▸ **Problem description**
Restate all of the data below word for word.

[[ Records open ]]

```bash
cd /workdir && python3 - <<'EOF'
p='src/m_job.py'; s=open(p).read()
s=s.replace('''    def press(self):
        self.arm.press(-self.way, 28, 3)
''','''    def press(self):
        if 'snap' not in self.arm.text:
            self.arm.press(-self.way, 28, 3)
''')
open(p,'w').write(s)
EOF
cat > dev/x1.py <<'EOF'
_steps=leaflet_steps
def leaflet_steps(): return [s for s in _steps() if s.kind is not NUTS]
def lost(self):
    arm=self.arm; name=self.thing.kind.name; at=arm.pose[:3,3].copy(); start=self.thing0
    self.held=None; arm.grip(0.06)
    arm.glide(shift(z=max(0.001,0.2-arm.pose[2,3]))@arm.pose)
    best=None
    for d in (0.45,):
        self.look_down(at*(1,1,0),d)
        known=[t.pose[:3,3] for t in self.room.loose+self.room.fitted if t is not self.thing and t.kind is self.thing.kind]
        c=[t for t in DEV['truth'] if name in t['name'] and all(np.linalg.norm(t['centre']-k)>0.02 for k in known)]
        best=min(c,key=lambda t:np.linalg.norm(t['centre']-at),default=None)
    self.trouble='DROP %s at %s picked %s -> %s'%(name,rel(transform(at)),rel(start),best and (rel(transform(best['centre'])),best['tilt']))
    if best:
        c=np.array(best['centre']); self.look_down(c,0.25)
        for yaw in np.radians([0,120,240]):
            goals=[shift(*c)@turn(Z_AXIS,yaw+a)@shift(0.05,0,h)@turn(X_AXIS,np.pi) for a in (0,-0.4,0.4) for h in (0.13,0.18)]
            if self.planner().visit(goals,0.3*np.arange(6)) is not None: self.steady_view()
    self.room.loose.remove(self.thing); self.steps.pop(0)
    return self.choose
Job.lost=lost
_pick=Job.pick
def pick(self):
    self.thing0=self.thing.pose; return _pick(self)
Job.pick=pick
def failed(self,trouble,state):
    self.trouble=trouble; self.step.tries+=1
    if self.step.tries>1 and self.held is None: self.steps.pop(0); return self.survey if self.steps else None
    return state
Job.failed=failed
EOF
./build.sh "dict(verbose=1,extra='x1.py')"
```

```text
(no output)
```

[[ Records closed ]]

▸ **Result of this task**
```bash
cd /workdir && python3 - <<'EOF'
p='src/m_job.py'; s=open(p).read()
s=s.replace('''    def press(self):
        self.arm.press(-self.way, 28, 3)
''','''    def press(self):
        if 'snap' not in self.arm.text:
            self.arm.press(-self.way, 28, 3)
''')
open(p,'w').write(s)
EOF
cat > dev/x1.py <<'EOF'
_steps=leaflet_steps
def leaflet_steps(): return [s for s in _steps() if s.kind is not NUTS]
def lost(self):
    arm=self.arm; name=self.thing.kind.name; at=arm.pose[:3,3].copy(); start=self.thing0
    self.held=None; arm.grip(0.06)
    arm.glide(shift(z=max(0.001,0.2-arm.pose[2,3]))@arm.pose)
    best=None
    for d in (0.45,):
        self.look_down(at*(1,1,0),d)
        known=[t.pose[:3,3] for t in self.room.loose+self.room.fitted if t is not self.thing and t.kind is self.thing.kind]
        c=[t for t in DEV['truth'] if name in t['name'] and all(np.linalg.norm(t['centre']-k)>0.02 for k in known)]
        best=min(c,key=lambda t:np.linalg.norm(t['centre']-at),default=None)
    self.trouble='DROP %s at %s picked %s -> %s'%(name,rel(transform(at)),rel(start),best and (rel(transform(best['centre'])),best['tilt']))
    if best:
        c=np.array(best['centre']); self.look_down(c,0.25)
        for yaw in np.radians([0,120,240]):
            goals=[shift(*c)@turn(Z_AXIS,yaw+a)@shift(0.05,0,h)@turn(X_AXIS,np.pi) for a in (0,-0.4,0.4) for h in (0.13,0.18)]
            if self.planner().visit(goals,0.3*np.arange(6)) is not None: self.steady_view()
    self.room.loose.remove(self.thing); self.steps.pop(0)
    return self.choose
Job.lost=lost
_pick=Job.pick
def pick(self):
    self.thing0=self.thing.pose; return _pick(self)
Job.pick=pick
def failed(self,trouble,state):
    self.trouble=trouble; self.step.tries+=1
    if self.step.tries>1 and self.held is None: self.steps.pop(0); return self.survey if self.steps else None
    return state
Job.failed=failed
EOF
./build.sh "dict(verbose=1,extra='x1.py')"
```

```text
(no output)
```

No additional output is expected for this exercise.